Potential Observations in model evaluation tasks can thus address the comprehensiveness and the appropriateness of the hypothesis generated through the model for evaluation, the appropriateness of the evaluation method(s) used to assess model fit, the efficiency and the adequacy of procedures the student selects, and the correctness and thoroughness of the evaluation. This can include whether students identify cues of model misfit; whether they identify particular areas, patterns, or unaccounted-for features of the modeled situation; and whether they propose hypotheses for model-situation discrepancies. All these Potential Observations provide evidence about model evaluation in context, but all also require some degree of understanding of the substance of the situation, as Additional KSAs.

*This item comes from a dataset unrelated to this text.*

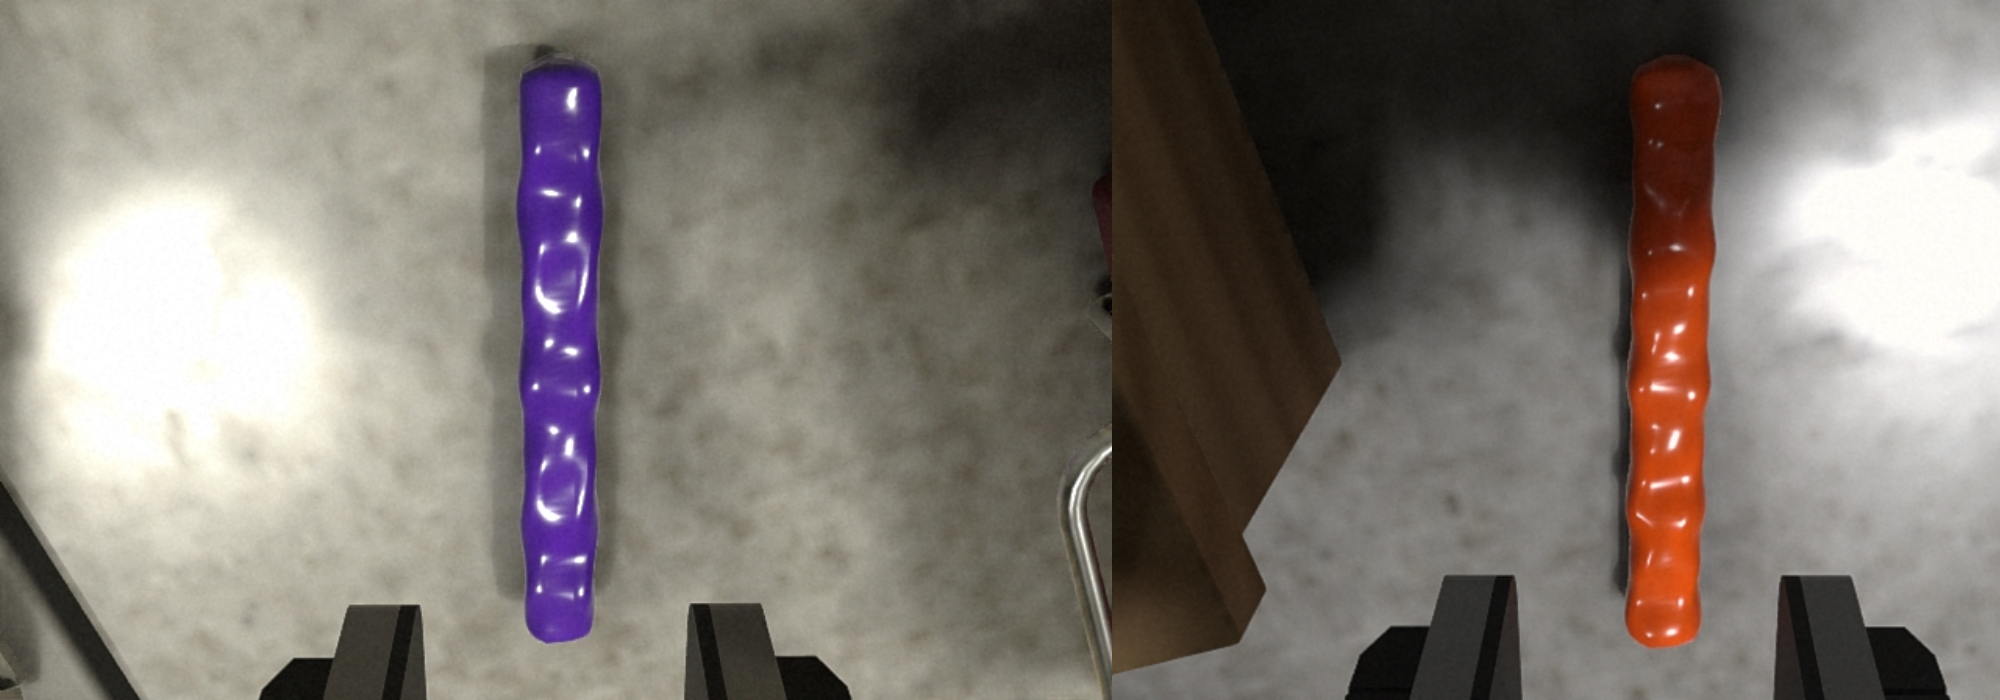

More complex Work Products provide the opportunity to explore these qualities more deeply . Simpler Work Products—such as selection of a best-fitting model—provide less information but, on the other hand, allow the aspect of proficiency to be targeted more precisely. The quality of the explanations given, as well at the quality of the determination of how an ill-fitting model might affect inferences resulting from that model, also can be examined. How well a student integrates results from multiple methods of testing can be observed, along with how well a student is able to indicate which aspects of the model and data do not fit.

In the regression example, the Work Products can include the output from a formal model fitting tool and an explanation of the conclusions drawn from observing this output. From the output of graphical and statistical model-fitting tools, an assessor can evaluate the quality of the explanation and the appropriateness of the tools used and how they were applied.

In Mystery Boxes , Baxter et al. gathered as Work Products the students’ initial plans, their strategies, and explanations of their solutions , and traces of their activities in the form of written logs and think-aloud protocols. The researchers evaluated the “explanation” Work Products for what students expected if a certain combination of components was inside the box—the aspect of model use that is integral to evaluating a proposed model. From the trace of students’ activities, the investigators observed and evaluated how flexible the students were as they monitored their results. The Work Products made it possible to create observations that addressed not only the end results (the students belief about the contents of each box) but also how well the students were able to interpret the results of each of the tests to determine which further tests, if any, were needed.

9.5 Some Connections with Other Design Patterns

The Model Evaluation design pattern links closely with model use . It can even be difficult to develop tasks that assess only model evaluation. However, tasks can be designed to emphasize either model use, model evaluation, or both. This may be accomplished by scaffolding whichever aspects of reasoning (if any) are not the intended focus of the task (e.g., providing a table of test results in the Mystery Box tasks).

The Model Evaluation design pattern also is associated with model revision and model elaboration because in order to determine if a model needs to be revised or elaborated, some model evaluation usually needs to have been performed. Model revision tasks can be designed to minimize model evaluation by presenting the students with a situation and a model they are told is inadequate in a given way, which they need to revise or elaborate.